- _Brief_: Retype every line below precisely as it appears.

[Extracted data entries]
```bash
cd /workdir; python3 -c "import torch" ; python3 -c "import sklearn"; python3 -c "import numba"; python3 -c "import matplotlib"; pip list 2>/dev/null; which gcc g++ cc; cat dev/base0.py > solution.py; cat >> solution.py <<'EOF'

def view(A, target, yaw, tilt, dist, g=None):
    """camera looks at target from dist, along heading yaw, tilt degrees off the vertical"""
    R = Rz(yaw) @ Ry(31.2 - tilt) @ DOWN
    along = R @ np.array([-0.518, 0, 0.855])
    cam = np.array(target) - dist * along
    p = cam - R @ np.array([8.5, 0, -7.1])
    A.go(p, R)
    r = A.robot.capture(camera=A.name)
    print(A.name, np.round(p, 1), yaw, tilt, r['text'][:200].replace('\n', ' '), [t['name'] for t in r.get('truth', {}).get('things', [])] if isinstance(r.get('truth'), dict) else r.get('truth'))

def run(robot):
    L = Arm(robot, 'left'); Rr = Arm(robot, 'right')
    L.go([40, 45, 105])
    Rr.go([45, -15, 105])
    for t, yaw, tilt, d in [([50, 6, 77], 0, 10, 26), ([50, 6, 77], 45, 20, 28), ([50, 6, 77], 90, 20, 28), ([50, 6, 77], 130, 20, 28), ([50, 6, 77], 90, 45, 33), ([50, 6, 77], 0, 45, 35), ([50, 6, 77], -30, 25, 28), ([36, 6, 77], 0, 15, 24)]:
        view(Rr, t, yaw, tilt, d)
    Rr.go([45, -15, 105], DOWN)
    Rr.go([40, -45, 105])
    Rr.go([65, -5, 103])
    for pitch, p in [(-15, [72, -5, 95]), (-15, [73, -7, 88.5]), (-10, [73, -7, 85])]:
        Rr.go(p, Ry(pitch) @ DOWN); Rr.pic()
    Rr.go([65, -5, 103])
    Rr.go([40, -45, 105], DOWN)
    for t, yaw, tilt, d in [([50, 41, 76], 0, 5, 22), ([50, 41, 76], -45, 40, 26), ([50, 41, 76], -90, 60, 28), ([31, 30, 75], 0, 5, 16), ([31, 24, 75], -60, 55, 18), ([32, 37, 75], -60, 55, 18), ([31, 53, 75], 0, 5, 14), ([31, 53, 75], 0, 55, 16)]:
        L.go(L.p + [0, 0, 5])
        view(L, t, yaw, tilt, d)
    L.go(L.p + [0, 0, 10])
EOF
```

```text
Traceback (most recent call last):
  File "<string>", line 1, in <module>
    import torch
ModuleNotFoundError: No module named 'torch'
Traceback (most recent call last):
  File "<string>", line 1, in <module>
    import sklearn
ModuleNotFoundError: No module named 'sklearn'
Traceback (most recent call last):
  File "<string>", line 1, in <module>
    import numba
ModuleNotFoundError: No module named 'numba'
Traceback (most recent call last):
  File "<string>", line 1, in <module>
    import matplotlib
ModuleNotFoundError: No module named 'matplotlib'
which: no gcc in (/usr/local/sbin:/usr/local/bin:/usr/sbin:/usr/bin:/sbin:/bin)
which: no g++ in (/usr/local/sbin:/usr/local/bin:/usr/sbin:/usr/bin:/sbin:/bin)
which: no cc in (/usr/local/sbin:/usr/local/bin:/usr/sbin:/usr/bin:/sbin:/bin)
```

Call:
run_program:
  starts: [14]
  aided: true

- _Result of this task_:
```bash
cd /workdir; python3 -c "import torch" ; python3 -c "import sklearn"; python3 -c "import numba"; python3 -c "import matplotlib"; pip list 2>/dev/null; which gcc g++ cc; cat dev/base0.py > solution.py; cat >> solution.py <<'EOF'

def view(A, target, yaw, tilt, dist, g=None):
    """camera looks at target from dist, along heading yaw, tilt degrees off the vertical"""
    R = Rz(yaw) @ Ry(31.2 - tilt) @ DOWN
    along = R @ np.array([-0.518, 0, 0.855])
    cam = np.array(target) - dist * along
    p = cam - R @ np.array([8.5, 0, -7.1])
    A.go(p, R)
    r = A.robot.capture(camera=A.name)
    print(A.name, np.round(p, 1), yaw, tilt, r['text'][:200].replace('\n', ' '), [t['name'] for t in r.get('truth', {}).get('things', [])] if isinstance(r.get('truth'), dict) else r.get('truth'))

def run(robot):
    L = Arm(robot, 'left'); Rr = Arm(robot, 'right')
    L.go([40, 45, 105])
    Rr.go([45, -15, 105])
    for t, yaw, tilt, d in [([50, 6, 77], 0, 10, 26), ([50, 6, 77], 45, 20, 28), ([50, 6, 77], 90, 20, 28), ([50, 6, 77], 130, 20, 28), ([50, 6, 77], 90, 45, 33), ([50, 6, 77], 0, 45, 35), ([50, 6, 77], -30, 25, 28), ([36, 6, 77], 0, 15, 24)]:
        view(Rr, t, yaw, tilt, d)
    Rr.go([45, -15, 105], DOWN)
    Rr.go([40, -45, 105])
    Rr.go([65, -5, 103])
    for pitch, p in [(-15, [72, -5, 95]), (-15, [73, -7, 88.5]), (-10, [73, -7, 85])]:
        Rr.go(p, Ry(pitch) @ DOWN); Rr.pic()
    Rr.go([65, -5, 103])
    Rr.go([40, -45, 105], DOWN)
    for t, yaw, tilt, d in [([50, 41, 76], 0, 5, 22), ([50, 41, 76], -45, 40, 26), ([50, 41, 76], -90, 60, 28), ([31, 30, 75], 0, 5, 16), ([31, 24, 75], -60, 55, 18), ([32, 37, 75], -60, 55, 18), ([31, 53, 75], 0, 5, 14), ([31, 53, 75], 0, 55, 16)]:
        L.go(L.p + [0, 0, 5])
        view(L, t, yaw, tilt, d)
    L.go(L.p + [0, 0, 10])
EOF
```

```text
Traceback (most recent call last):
  File "<string>", line 1, in <module>
    import torch
ModuleNotFoundError: No module named 'torch'
Traceback (most recent call last):
  File "<string>", line 1, in <module>
    import sklearn
ModuleNotFoundError: No module named 'sklearn'
Traceback (most recent call last):
  File "<string>", line 1, in <module>
    import numba
ModuleNotFoundError: No module named 'numba'
Traceback (most recent call last):
  File "<string>", line 1, in <module>
    import matplotlib
ModuleNotFoundError: No module named 'matplotlib'
which: no gcc in (/usr/local/sbin:/usr/local/bin:/usr/sbin:/usr/bin:/sbin:/bin)
which: no g++ in (/usr/local/sbin:/usr/local/bin:/usr/sbin:/usr/bin:/sbin:/bin)
which: no cc in (/usr/local/sbin:/usr/local/bin:/usr/sbin:/usr/bin:/sbin:/bin)
```

Call:
run_program:
  starts: [14]
  aided: true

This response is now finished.